Add to that, the Mensa students on the condo board pissed off the company that was pinch hitting as a management company, (since our last one walked) and calling any of the three board members that caused that little issue on the new problem gets “Bambi in headlights” over the phone.
I ended the conversation with the board chairman with a reminder that the board of health requires hot water to the units, and would look badly at them if they were to get a phone call in the morning…
Yesterday I was hiking and I saw a big black some-kind-of-mix off-lead dog that looked like it involved several bitey breeds come barrelling towards me while her owner called half-heartedly from fifty feet behind. The dog just wagged her tail at me, fortunately. The owner sauntered up and said, “Oh she looks scary but she’s not.” As she was holding the dog’s leash in her hand. Fuck you, lady. Leash your mutt. This is a hiking trail in the woods along the Blue Ridge Parkway and I do believe it is a regulation of said trails that you* leash your goddamn dog*. Don’t come crying to me when a black bear decides your mutt makes a good snack.
This is why the Good Lord and technology (or the Good Lord of Technology) gave us caller ID.
Just remember, there are a lot of internet strangers who wish you well and want what’s best for you.
When I was out doing census calls last week, a guy was chasing after his medium-sized dog who was just running free, and right towards me. I grabbed my pepper spray and pointed it towards the dog. The guy called to me, in an exasperated tone of voice, “He’s not going to do anything to you!” You’re goddamned right he isn’t - he’s going to get a face full of pepper spray because YOU’RE a lousy dog owner.
I’d like to pit this sudden specificity whose bloody head has lately emerged. Yes, I know it’s technically correct, but the external female genitalia has been colloquially referred to as “vagina” in crude jokes since I was a snickering kid. Can’t we excuse it as a form of metonymy, or something?
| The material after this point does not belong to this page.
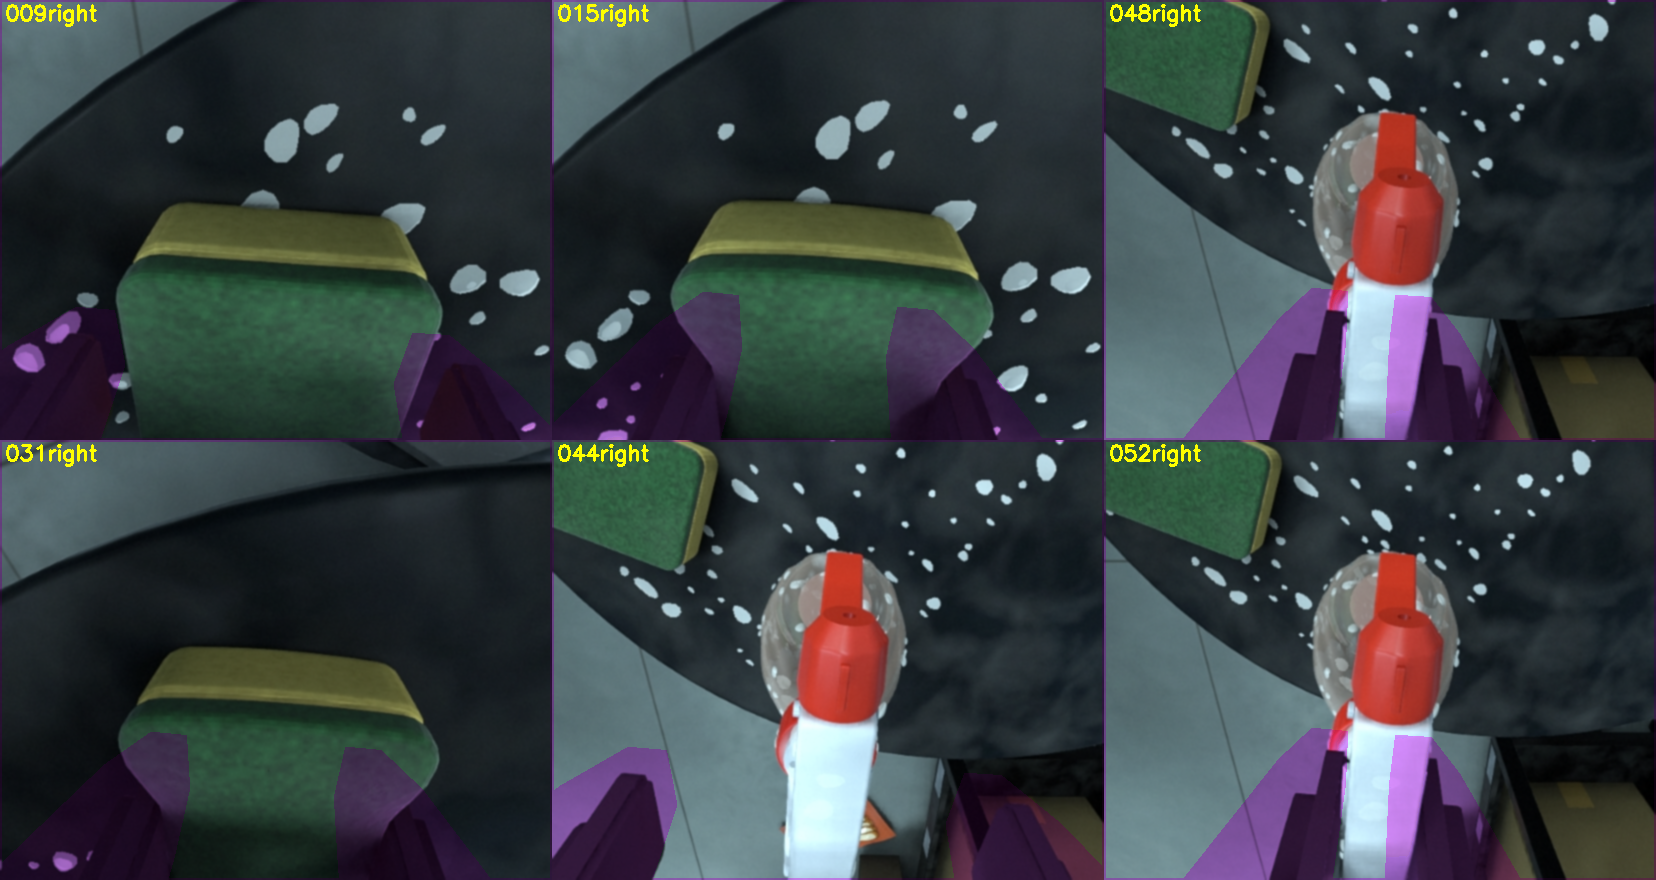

Someone sent my ex-fiance the link to my engagement announcement in the paper. I haven’t talked to him for almost 2 years and suddenly he’s flooding my email calling me a cheating bitch and threatening me with physical harm. He’s also left messages on my phone, I haven’t listened to them, but I expect they are not nice.
He’s an idiot. He’s a Marine. If this keeps up, I’ll have to find out where he’s stationed and then contact the base commander. I used to think that he was smart. When he broke up with me, I tried to be considerate to his parents and I refinanced our home to take his name off the mortgage. I didn’t want to damage his career, hurt his family and finances.
Now…I’m just pissed off. You folks probably don’t know that I can be a real bitch when its needed, but I can and will if this shit continues tomorrow.
AND, Bill isn’t being much help. His answer to the problem was that I should just pack up my cats, quit my job and move to Texas tonight.